Dia menyampaikan, prioritas saat masa tanggap darurat tentu akan berbeda dengan pada masa transisi, meski kebutuhan mendasar tetap tidak bisa ditinggalkan begitu saja. Tim NU Peduli Lombok sedang menyusun kajian pascabencana meliputi aspek kemanusiaan, permukiman, fasilitas umum, serta dampak pada ekonomi, sosial, politik, pembangunan manusia, dan lingkungan.
"Harapan kami semoga bisa sampai ke pemangku kebijakan agar bisa seimbangkan antara pembangunan fisik dan juga mental warga," kata Rurid.

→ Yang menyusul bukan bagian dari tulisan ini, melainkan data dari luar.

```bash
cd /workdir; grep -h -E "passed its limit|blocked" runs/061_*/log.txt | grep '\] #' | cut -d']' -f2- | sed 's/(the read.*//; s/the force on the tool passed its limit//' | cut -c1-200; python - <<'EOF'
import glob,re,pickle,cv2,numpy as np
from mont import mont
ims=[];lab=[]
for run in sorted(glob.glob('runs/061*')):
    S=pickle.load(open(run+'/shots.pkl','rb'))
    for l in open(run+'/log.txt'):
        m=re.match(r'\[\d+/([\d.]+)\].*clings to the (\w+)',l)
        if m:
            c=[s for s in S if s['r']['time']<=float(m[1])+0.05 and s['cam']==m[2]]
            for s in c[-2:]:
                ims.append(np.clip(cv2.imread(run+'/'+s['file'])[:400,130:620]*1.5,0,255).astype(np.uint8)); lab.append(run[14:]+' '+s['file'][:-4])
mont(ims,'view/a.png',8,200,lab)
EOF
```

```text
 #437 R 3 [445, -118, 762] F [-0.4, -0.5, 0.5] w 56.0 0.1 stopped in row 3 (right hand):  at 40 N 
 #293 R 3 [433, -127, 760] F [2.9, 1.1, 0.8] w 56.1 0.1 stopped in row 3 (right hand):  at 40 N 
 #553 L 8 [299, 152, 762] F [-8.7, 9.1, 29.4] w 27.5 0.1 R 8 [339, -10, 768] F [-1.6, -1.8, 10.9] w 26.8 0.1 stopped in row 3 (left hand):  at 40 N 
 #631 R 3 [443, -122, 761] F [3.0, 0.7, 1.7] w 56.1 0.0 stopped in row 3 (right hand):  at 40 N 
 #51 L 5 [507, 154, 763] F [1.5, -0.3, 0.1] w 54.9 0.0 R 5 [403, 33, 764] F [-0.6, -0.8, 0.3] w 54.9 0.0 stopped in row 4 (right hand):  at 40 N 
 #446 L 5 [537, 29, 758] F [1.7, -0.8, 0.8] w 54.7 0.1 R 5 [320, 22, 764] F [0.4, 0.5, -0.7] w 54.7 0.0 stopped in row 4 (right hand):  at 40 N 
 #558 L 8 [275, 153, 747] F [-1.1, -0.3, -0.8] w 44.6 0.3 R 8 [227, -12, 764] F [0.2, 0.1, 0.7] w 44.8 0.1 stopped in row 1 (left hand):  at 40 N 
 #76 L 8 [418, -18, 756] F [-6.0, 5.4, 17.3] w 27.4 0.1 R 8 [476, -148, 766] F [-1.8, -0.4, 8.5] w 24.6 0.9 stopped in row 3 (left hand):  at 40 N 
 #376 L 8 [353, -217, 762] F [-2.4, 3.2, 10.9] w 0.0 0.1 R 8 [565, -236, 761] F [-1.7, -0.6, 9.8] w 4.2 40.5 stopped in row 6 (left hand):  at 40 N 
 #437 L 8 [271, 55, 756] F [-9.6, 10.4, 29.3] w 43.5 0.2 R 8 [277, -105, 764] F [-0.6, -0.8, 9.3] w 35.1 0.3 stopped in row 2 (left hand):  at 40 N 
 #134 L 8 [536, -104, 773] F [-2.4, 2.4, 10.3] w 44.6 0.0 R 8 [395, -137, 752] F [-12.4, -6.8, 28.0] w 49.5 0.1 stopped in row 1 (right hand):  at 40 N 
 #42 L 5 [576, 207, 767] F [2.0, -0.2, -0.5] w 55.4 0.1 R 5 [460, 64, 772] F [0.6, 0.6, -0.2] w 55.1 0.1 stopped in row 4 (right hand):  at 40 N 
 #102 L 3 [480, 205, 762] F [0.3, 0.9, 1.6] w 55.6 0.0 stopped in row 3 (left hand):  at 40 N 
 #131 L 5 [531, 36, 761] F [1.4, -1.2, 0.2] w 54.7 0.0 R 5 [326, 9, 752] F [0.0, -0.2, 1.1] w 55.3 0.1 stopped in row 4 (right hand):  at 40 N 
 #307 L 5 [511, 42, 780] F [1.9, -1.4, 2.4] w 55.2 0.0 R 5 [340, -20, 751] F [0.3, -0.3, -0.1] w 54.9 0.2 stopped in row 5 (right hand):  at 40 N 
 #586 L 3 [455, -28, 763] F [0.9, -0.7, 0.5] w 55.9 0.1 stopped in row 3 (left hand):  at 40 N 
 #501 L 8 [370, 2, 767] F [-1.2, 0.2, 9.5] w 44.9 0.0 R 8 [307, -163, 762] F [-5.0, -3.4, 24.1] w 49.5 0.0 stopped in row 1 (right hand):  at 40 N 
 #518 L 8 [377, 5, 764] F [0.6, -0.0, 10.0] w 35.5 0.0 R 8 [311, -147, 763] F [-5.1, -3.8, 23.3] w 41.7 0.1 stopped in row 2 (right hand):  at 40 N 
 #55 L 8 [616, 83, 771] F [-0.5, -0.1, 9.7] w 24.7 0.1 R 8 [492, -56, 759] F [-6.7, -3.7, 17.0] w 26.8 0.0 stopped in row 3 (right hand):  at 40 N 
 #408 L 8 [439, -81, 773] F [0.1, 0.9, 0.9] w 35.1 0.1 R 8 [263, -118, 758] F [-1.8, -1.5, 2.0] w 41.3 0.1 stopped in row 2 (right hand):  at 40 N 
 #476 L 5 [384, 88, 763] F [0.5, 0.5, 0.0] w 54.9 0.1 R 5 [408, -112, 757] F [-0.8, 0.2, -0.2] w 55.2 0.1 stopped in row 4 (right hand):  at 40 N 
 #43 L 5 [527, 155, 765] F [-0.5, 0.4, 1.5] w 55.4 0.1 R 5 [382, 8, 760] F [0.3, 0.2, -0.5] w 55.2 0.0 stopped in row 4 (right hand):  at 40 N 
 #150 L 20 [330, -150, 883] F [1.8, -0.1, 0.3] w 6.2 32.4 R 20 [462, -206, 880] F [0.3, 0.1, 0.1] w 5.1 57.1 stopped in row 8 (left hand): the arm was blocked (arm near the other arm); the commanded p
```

Rurid menjelaskan, prinsip pemulihan ialah membangun yang lebih baik dan aman. Ia berharap pemerintah melihat aspek kearifan lokal yang dimiliki warga Lombok, termasuk saat hendak membangun kembali rumah-rumah warga sehingga warga mampu beradaptasi dengan wilayahnya sendiri.
"Kami ingin ada penyesuaian nilai lokal yang berkembang di masyarakat, tentang kebiasaan mereka, bahan-bahan yang dibutuhkan itu mengambil potensi yang ada. Ketika itu dimanfaatkan, percepatan akan pulih, di satu sisi selesaikan urusan fisik, namun ekononi mereka juga terealisasikan," ucapnya.
Pengurus LPBI Yulis Setianto menambahkan, bahwa karakteristik penanganan bencana di setiap daerah berbeda-beda, termasuk di Lombok. Besarnya wilayah terdampak, membuat penanganan bencana di Lombok dan Sumbawa relatif lebih kompleks.
"Masukannya pemerintah tingkatkan kajian risiko, harus ada kajian dengan pendekatan pada kultur masyarakat, dan memang membutuhkan konsentrasi kita semua," ucap Yulis.
Yulis menambahkan, tim NU Peduli akan terus melakukan pendampingan kepada warga terdampak gempa selama enam bulan ke depan.